Mr. Wade leaned back against the timbers of the shaft house, with the exhaustion of relief.

But it was a relief that Richards did not share. This particular kind of disaster was so frequently recurrent that he knew its possibilities all too well. And he raged that it should have come just now. It was such a routine danger that he had not thought of it as a special menace in taking them down. Casualty, with Mr. Wade involved or witnessing, had been furthest from his thoughts or desires.

“How long before they will be up?”’ Mr.
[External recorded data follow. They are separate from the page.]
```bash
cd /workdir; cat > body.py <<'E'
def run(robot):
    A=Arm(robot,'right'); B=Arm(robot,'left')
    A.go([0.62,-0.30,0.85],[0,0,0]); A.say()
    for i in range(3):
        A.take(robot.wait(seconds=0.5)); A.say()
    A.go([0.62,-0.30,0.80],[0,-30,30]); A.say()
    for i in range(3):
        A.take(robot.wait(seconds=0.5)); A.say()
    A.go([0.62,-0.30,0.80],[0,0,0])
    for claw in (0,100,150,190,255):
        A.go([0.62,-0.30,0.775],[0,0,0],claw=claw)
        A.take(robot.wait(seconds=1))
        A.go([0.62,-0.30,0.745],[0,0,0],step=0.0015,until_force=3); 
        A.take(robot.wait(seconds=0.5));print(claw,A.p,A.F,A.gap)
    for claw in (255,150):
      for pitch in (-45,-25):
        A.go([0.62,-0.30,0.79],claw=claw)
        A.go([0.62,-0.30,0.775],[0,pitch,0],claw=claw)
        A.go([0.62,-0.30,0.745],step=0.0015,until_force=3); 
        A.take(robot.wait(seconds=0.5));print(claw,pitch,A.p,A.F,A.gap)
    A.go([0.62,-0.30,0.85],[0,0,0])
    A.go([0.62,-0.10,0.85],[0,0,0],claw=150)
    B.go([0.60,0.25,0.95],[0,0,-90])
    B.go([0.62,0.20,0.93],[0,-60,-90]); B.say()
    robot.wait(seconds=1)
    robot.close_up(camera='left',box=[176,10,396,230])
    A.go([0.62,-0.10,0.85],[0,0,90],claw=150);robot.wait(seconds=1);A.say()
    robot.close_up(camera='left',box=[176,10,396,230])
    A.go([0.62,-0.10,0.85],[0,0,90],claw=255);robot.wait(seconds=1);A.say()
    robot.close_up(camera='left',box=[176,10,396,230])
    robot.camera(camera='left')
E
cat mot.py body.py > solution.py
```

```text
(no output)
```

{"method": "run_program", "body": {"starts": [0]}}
Wade asked, faintly.

Richards, tensely alert, made no answer. The cage had reached the bottom of the shaft now. He waited a minute—two—three. There was no sign from below. He himself gave the signal to hoist.

“Are they coming?” demanded Mr. Wade.

Richards shook his head. “I can’t say, sir,” he said, “but they’ve had plenty of time. Either they got in the cage and forgot to give the signal”—and with Trevanion below this was an unlikely contingency—“or——” he hesitated.

“Or?” said Mr. Wade, sharply.

“Or the water has cut them off,” Richards finished.

“Then——” said Mr. Wade, faintly.

“Reach ’em from the level above,” Richards answered. But he thought of certain contingencies—thought of a good many important things.

There was a crowd of miners now, watching for the cage to appear. The jargon of Finnish comment sounded to Mr. Wade like the buzzing of bees. Then the cage came in sight. Empty and dripping wet.

The next second everything was action, and Richards its mainspring. His orders pelted down like hailstones. Men, tools, paraphernalia, filled the cage. Other men went racing off on surface errands.

Mr. Wade, paralyzed by his complete ignorance of conditions or remedies, seemed crushed under the consciousness of casualty. Richards caught him by the arm and shook him into attention.

“We’ll bring them up, if they are alive,” he shouted to him, as though he were deaf.

Then he stepped into the cage, and down it went again. Mr. Wade leaned back against the wall, motionless, his eyes fixed on the hole where it had disappeared.

But over all the little town the news was spreading like wildfire.